SENTADO NUMA CARTEIRA escolar em Goiás, em dezembro de 2006, Paulinelly Carneiro recebeu um papel da fiscal da primeira etapa do exame da OAB. Era o gabarito da prova. Carneiro passou graças à cola, mas foi eliminado na segunda etapa, um teste discursivo feito em abril de 2007 – ele tirou zero. A tentativa mal-sucedida de virar advogado foi descoberta pela Polícia Federal e fez o candidato ser condenado em primeira instância a três anos de prisão pela compra das respostas. Onze anos depois, respondendo ao processo em liberdade, Carneiro tem uma carreira promissora. Não nos tribunais, mas na política. Está no segundo mandato de vereador, em Rialma (GO), e quer tentar um terceiro.
“Fui eleito no primeiro mandato e, mesmo com essa denúncia aí, estou no segundo”, afirmou ele. “Se for para entrar no terceiro mandato, bem. Se não for, não dependo de política para viver”, afirma o vereador, que diz ainda que irá tentar novamente este ano ser aprovado na OAB.
Carneiro conquistou as vagas na Câmara da cidade do interior goiano impulsionado por dois slogans emblemáticos – “Certeza de mudança” (2012) e “É possível mudar a história” (2016 ). Mas isso não apagou o passado, e agora ele precisa mais uma vez lembrar daquele papel, repassado como se fosse um bilhete: o Ministério Público está pedindo a confirmação da condenação dele e de outro réu em uma das 18 ações penais da Operação Passando a Limpo, deflagrada em 2007 pela Polícia Federal.
Até R$ 15 mil por gabarito
Além de grampos telefônicos, a PF apreendeu com os aliciadores – os vendedores dos gabaritos – listas com os nomes dos candidatos, as salas em que fariam as provas, alguns valores e as anotações “PG”, que o Ministério Público considerou abreviatura de “pago”. Segundo os investigadores, uma grande quadrilha fraudou o teste da OAB de 2006 cobrando até R$ 15 mil por cada gabarito.
Em uma das sentenças do caso, o juiz Eduardo Ribeiro destaca anotação da Procuradoria sobre o “despreparo técnico” de Carneiro e outros seis réus. “Mesmo participando das fraudes, com revelação antecipada das questões da prova prática, ou, ainda com a substituição da prova por outras contrafeitas pelos candidatos, não alcançaram a nota necessária para a aprovação”, descreveu o magistrado da 5a Vara Federal de Goiânia.
Carneiro foi condenado em primeira instância por corrupção ativa a três anos de prisão em 2016– ficou isento de pagar as custas do processo por conseguir o benefício da Justiça gratuita.

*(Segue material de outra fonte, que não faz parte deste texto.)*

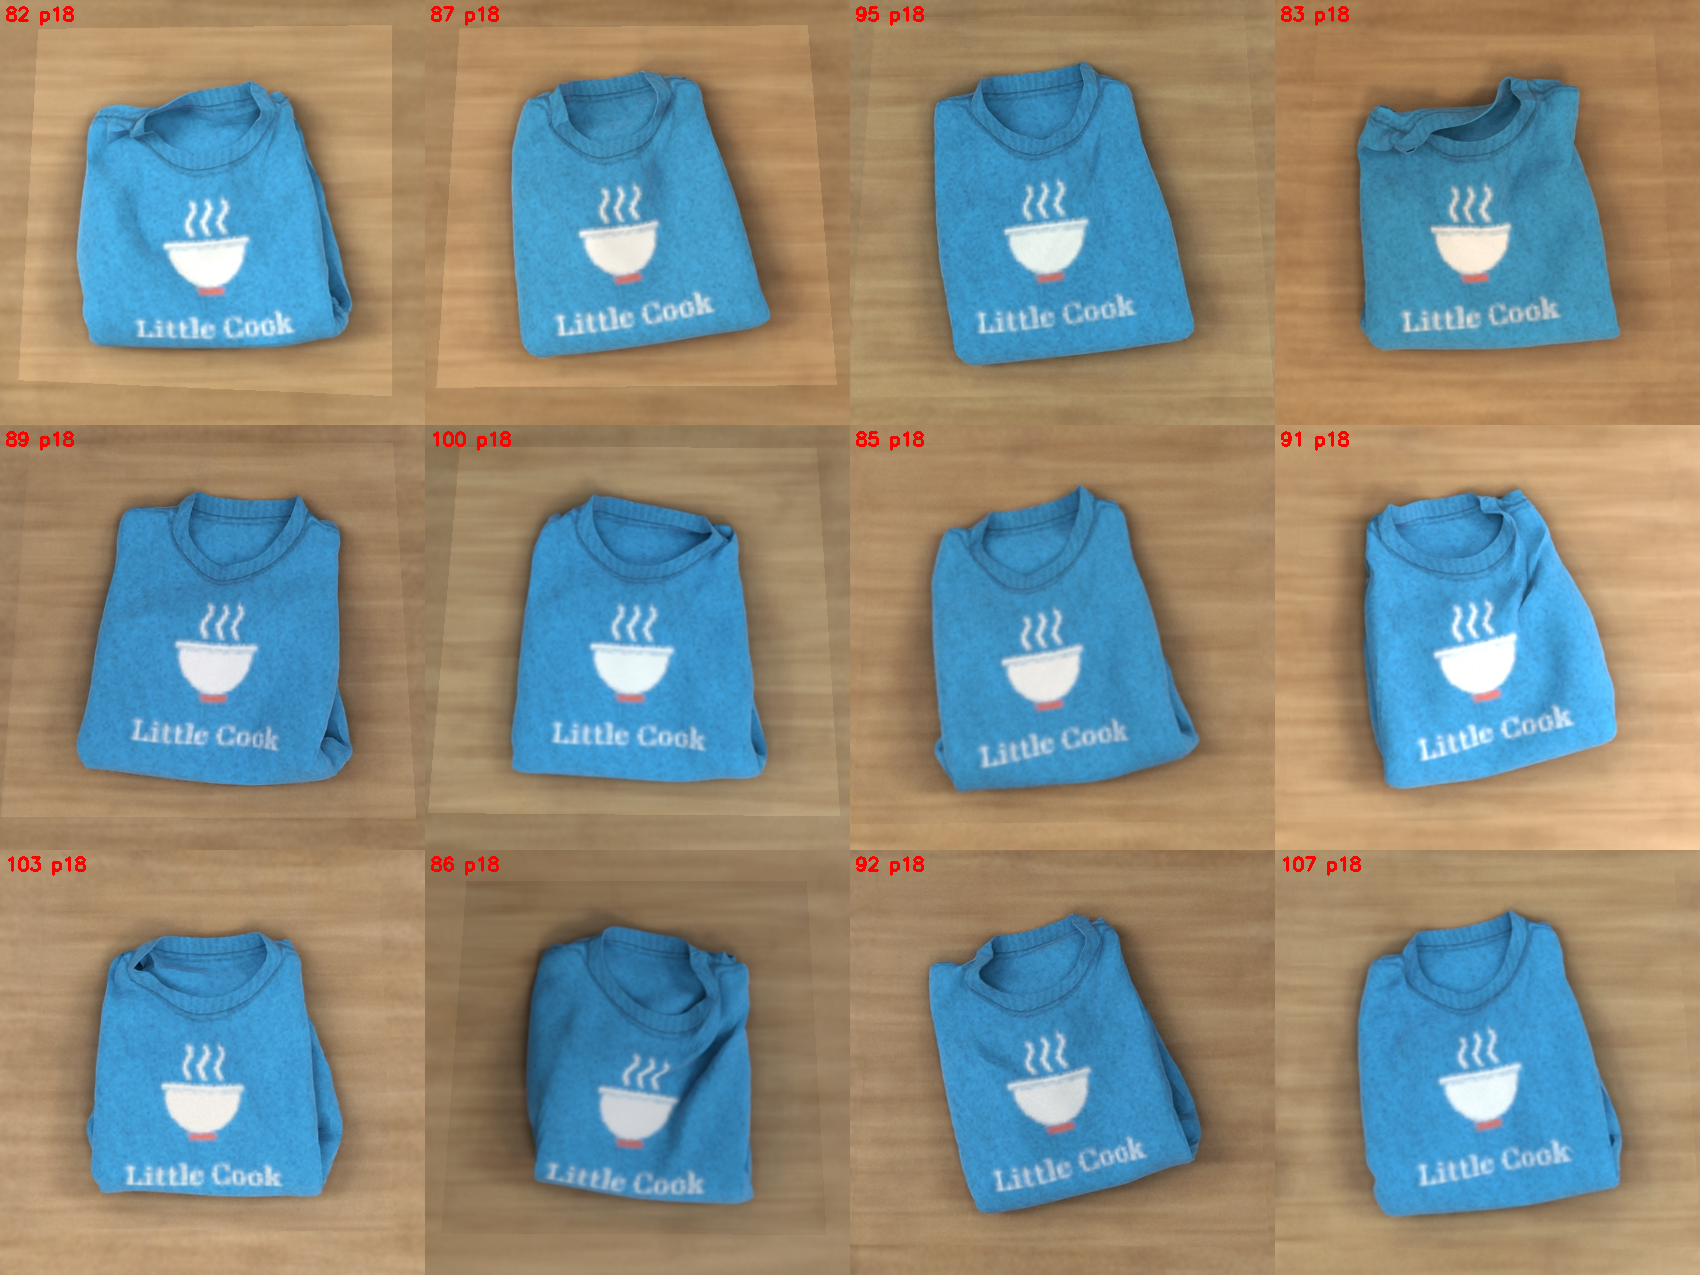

Trecho de documento do Ministério Público Federal mostra o nome de Paulinelly Carneiro em anotações de fraudadores. Reprodução
Alguns desses documentos mostram o nome de Carneiro. Em juízo, ele admitiu que uma pessoa lhe propôs a aprovação no exame da Ordem e, em seguida, telefonou para uma acusada de ser aliciadora. Isso chamou a atenção do Ministério Público, ao pedir a condenação dele e dos demais réus.
“Surpresa” com o gabarito
No pedido de condenação em segunda instância, o procurador regional da República Vladimir Aras destacou uma alegada “surpresa” do réu com o recebimento do gabarito.
“Carneiro admitiu que realmente recebeu proposta de aprovação pelo réu Marcelo, que lhe passou o telefone de Rosa (também ré). Além disso, confessou que recebeu um papel da fiscal de sala com o gabarito, mas que teria ficado ‘surpreso’ com isso”, argumentou o procurador no Tribunal Regional Federal.
Carneiro diz que confia na Justiça e que a situação vai se reverter: “Eu vou mostrar que houve erros no processo.”
“Aqui no interior a gente trabalha demais, eu faço política todo dia, é mais difícil você estudar.”
Ele não teme efeitos da Lei da Ficha Limpa, que proíbe políticos de se candidatarem quando condenados por crimes graves por mais de um juiz porque afirma que sua pena não o obriga a ficar em regime fechado de prisão. A Ficha Limpa, no entanto, pode barrar candidaturas mesmo que o condenado cumpra pena em regime aberto.
O vereador afirma que depois da Operação da PF, em 2007, tentou de novo ser aprovado no exame da OAB ao menos uma vez, mas não conseguiu. Passadas as eleições de 2018, ele afirma que vai fazer um novo teste no ano que vem.
“Aqui no interior a gente trabalha demais, eu faço política todo dia, é mais difícil você estudar. Depois que passar as eleições, vou fazer o exame da Ordem.”